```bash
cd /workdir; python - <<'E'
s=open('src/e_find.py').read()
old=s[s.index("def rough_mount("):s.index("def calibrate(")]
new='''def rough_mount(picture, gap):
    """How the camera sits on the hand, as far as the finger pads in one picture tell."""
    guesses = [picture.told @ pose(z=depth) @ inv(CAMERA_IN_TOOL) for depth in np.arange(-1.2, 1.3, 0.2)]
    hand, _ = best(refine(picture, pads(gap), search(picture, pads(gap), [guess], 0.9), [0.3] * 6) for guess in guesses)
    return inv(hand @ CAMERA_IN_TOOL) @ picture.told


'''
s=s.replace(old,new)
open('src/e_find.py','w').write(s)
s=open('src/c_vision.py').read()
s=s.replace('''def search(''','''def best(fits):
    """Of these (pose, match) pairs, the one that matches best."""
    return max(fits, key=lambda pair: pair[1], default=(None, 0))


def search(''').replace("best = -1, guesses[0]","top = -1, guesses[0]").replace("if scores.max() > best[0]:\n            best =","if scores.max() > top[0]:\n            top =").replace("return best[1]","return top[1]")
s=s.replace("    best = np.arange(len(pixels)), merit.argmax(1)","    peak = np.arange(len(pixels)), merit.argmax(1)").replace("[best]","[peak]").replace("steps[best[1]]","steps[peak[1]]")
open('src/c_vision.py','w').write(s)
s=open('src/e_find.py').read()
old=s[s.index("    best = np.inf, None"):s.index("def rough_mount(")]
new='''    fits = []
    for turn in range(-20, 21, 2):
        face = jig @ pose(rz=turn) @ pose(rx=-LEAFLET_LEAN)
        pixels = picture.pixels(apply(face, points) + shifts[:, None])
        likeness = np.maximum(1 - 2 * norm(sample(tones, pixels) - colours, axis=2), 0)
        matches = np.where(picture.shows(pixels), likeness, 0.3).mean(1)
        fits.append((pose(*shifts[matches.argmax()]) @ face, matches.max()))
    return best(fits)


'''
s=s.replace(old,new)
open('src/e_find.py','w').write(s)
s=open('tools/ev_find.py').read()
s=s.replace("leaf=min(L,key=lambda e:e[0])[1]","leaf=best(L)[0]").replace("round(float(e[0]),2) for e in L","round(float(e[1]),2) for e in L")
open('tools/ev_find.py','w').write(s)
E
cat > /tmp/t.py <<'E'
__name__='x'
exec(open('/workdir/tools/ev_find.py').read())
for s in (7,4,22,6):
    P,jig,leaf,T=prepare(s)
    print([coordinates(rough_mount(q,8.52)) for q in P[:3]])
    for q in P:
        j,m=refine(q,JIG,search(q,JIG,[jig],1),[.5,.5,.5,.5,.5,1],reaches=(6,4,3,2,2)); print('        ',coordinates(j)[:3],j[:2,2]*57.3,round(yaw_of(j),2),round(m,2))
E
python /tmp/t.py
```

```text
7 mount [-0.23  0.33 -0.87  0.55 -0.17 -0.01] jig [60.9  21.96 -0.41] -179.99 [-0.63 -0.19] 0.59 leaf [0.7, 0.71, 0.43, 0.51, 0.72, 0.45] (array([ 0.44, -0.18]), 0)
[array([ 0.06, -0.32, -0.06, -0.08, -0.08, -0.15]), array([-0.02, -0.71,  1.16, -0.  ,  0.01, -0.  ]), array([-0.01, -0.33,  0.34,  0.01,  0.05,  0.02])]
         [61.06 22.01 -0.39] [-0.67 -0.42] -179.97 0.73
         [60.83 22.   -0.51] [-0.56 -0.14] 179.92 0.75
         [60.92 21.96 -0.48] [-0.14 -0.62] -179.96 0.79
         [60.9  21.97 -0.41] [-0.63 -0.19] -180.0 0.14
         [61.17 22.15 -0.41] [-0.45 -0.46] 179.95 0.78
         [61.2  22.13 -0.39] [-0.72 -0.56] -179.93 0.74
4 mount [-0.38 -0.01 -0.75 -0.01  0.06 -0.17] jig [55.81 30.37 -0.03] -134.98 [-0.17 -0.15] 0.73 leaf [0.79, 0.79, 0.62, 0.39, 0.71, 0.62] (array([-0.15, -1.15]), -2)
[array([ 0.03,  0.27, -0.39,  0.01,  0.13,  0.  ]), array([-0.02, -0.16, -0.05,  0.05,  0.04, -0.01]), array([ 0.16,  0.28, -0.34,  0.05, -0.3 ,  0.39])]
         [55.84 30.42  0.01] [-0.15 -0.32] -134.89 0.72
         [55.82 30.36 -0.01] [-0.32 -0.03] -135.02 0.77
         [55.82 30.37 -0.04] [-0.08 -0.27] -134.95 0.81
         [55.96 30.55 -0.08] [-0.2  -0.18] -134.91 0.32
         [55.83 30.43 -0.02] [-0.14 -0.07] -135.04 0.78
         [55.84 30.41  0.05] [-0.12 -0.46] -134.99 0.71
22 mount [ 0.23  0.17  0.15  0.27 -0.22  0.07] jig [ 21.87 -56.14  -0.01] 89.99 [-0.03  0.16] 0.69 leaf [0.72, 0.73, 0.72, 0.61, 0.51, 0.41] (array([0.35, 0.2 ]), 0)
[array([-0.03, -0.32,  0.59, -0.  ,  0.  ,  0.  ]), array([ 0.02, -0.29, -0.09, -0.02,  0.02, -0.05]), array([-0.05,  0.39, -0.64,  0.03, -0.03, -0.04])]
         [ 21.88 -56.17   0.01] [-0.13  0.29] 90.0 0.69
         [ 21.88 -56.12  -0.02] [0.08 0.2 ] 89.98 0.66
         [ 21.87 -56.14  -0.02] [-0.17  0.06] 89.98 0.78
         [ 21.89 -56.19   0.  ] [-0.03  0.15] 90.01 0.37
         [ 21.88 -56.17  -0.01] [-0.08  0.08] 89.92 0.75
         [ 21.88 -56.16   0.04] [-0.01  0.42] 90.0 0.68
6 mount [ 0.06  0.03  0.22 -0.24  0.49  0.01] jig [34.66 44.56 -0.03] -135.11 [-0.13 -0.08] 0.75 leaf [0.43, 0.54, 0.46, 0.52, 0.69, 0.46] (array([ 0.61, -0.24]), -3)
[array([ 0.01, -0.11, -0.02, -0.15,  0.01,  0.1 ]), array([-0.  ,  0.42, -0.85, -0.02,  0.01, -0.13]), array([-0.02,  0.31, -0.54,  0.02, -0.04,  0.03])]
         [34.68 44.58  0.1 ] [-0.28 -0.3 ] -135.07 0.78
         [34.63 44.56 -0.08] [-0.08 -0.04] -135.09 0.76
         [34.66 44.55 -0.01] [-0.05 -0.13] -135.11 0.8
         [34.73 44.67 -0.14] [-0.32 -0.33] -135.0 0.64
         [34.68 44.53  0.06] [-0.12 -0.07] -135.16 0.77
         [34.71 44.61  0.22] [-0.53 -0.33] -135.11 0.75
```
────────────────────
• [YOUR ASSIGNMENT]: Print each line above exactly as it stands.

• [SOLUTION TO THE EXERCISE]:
```bash
cd /workdir; python - <<'E'
s=open('src/e_find.py').read()
old=s[s.index("def rough_mount("):s.index("def calibrate(")]
new='''def rough_mount(picture, gap):
    """How the camera sits on the hand, as far as the finger pads in one picture tell."""
    guesses = [picture.told @ pose(z=depth) @ inv(CAMERA_IN_TOOL) for depth in np.arange(-1.2, 1.3, 0.2)]
    hand, _ = best(refine(picture, pads(gap), search(picture, pads(gap), [guess], 0.9), [0.3] * 6) for guess in guesses)
    return inv(hand @ CAMERA_IN_TOOL) @ picture.told


'''
s=s.replace(old,new)
open('src/e_find.py','w').write(s)
s=open('src/c_vision.py').read()
s=s.replace('''def search(''','''def best(fits):
    """Of these (pose, match) pairs, the one that matches best."""
    return max(fits, key=lambda pair: pair[1], default=(None, 0))


def search(''').replace("best = -1, guesses[0]","top = -1, guesses[0]").replace("if scores.max() > best[0]:\n            best =","if scores.max() > top[0]:\n            top =").replace("return best[1]","return top[1]")
s=s.replace("    best = np.arange(len(pixels)), merit.argmax(1)","    peak = np.arange(len(pixels)), merit.argmax(1)").replace("[best]","[peak]").replace("steps[best[1]]","steps[peak[1]]")
open('src/c_vision.py','w').write(s)
s=open('src/e_find.py').read()
old=s[s.index("    best = np.inf, None"):s.index("def rough_mount(")]
new='''    fits = []
    for turn in range(-20, 21, 2):
        face = jig @ pose(rz=turn) @ pose(rx=-LEAFLET_LEAN)
        pixels = picture.pixels(apply(face, points) + shifts[:, None])
        likeness = np.maximum(1 - 2 * norm(sample(tones, pixels) - colours, axis=2), 0)
        matches = np.where(picture.shows(pixels), likeness, 0.3).mean(1)
        fits.append((pose(*shifts[matches.argmax()]) @ face, matches.max()))
    return best(fits)


'''
s=s.replace(old,new)
open('src/e_find.py','w').write(s)
s=open('tools/ev_find.py').read()
s=s.replace("leaf=min(L,key=lambda e:e[0])[1]","leaf=best(L)[0]").replace("round(float(e[0]),2) for e in L","round(float(e[1]),2) for e in L")
open('tools/ev_find.py','w').write(s)
E
cat > /tmp/t.py <<'E'
__name__='x'
exec(open('/workdir/tools/ev_find.py').read())
for s in (7,4,22,6):
    P,jig,leaf,T=prepare(s)
    print([coordinates(rough_mount(q,8.52)) for q in P[:3]])
    for q in P:
        j,m=refine(q,JIG,search(q,JIG,[jig],1),[.5,.5,.5,.5,.5,1],reaches=(6,4,3,2,2)); print('        ',coordinates(j)[:3],j[:2,2]*57.3,round(yaw_of(j),2),round(m,2))
E
python /tmp/t.py
```

```text
7 mount [-0.23  0.33 -0.87  0.55 -0.17 -0.01] jig [60.9  21.96 -0.41] -179.99 [-0.63 -0.19] 0.59 leaf [0.7, 0.71, 0.43, 0.51, 0.72, 0.45] (array([ 0.44, -0.18]), 0)
[array([ 0.06, -0.32, -0.06, -0.08, -0.08, -0.15]), array([-0.02, -0.71,  1.16, -0.  ,  0.01, -0.  ]), array([-0.01, -0.33,  0.34,  0.01,  0.05,  0.02])]
         [61.06 22.01 -0.39] [-0.67 -0.42] -179.97 0.73
         [60.83 22.   -0.51] [-0.56 -0.14] 179.92 0.75
         [60.92 21.96 -0.48] [-0.14 -0.62] -179.96 0.79
         [60.9  21.97 -0.41] [-0.63 -0.19] -180.0 0.14
         [61.17 22.15 -0.41] [-0.45 -0.46] 179.95 0.78
         [61.2  22.13 -0.39] [-0.72 -0.56] -179.93 0.74
4 mount [-0.38 -0.01 -0.75 -0.01  0.06 -0.17] jig [55.81 30.37 -0.03] -134.98 [-0.17 -0.15] 0.73 leaf [0.79, 0.79, 0.62, 0.39, 0.71, 0.62] (array([-0.15, -1.15]), -2)
[array([ 0.03,  0.27, -0.39,  0.01,  0.13,  0.  ]), array([-0.02, -0.16, -0.05,  0.05,  0.04, -0.01]), array([ 0.16,  0.28, -0.34,  0.05, -0.3 ,  0.39])]
         [55.84 30.42  0.01] [-0.15 -0.32] -134.89 0.72
         [55.82 30.36 -0.01] [-0.32 -0.03] -135.02 0.77
         [55.82 30.37 -0.04] [-0.08 -0.27] -134.95 0.81
         [55.96 30.55 -0.08] [-0.2  -0.18] -134.91 0.32
         [55.83 30.43 -0.02] [-0.14 -0.07] -135.04 0.78
         [55.84 30.41  0.05] [-0.12 -0.46] -134.99 0.71
22 mount [ 0.23  0.17  0.15  0.27 -0.22  0.07] jig [ 21.87 -56.14  -0.01] 89.99 [-0.03  0.16] 0.69 leaf [0.72, 0.73, 0.72, 0.61, 0.51, 0.41] (array([0.35, 0.2 ]), 0)
[array([-0.03, -0.32,  0.59, -0.  ,  0.  ,  0.  ]), array([ 0.02, -0.29, -0.09, -0.02,  0.02, -0.05]), array([-0.05,  0.39, -0.64,  0.03, -0.03, -0.04])]
         [ 21.88 -56.17   0.01] [-0.13  0.29] 90.0 0.69
         [ 21.88 -56.12  -0.02] [0.08 0.2 ] 89.98 0.66
         [ 21.87 -56.14  -0.02] [-0.17  0.06] 89.98 0.78
         [ 21.89 -56.19   0.  ] [-0.03  0.15] 90.01 0.37
         [ 21.88 -56.17  -0.01] [-0.08  0.08] 89.92 0.75
         [ 21.88 -56.16   0.04] [-0.01  0.42] 90.0 0.68
6 mount [ 0.06  0.03  0.22 -0.24  0.49  0.01] jig [34.66 44.56 -0.03] -135.11 [-0.13 -0.08] 0.75 leaf [0.43, 0.54, 0.46, 0.52, 0.69, 0.46] (array([ 0.61, -0.24]), -3)
[array([ 0.01, -0.11, -0.02, -0.15,  0.01,  0.1 ]), array([-0.  ,  0.42, -0.85, -0.02,  0.01, -0.13]), array([-0.02,  0.31, -0.54,  0.02, -0.04,  0.03])]
         [34.68 44.58  0.1 ] [-0.28 -0.3 ] -135.07 0.78
         [34.63 44.56 -0.08] [-0.08 -0.04] -135.09 0.76
         [34.66 44.55 -0.01] [-0.05 -0.13] -135.11 0.8
         [34.73 44.67 -0.14] [-0.32 -0.33] -135.0 0.64
         [34.68 44.53  0.06] [-0.12 -0.07] -135.16 0.77
         [34.71 44.61  0.22] [-0.53 -0.33] -135.11 0.75
```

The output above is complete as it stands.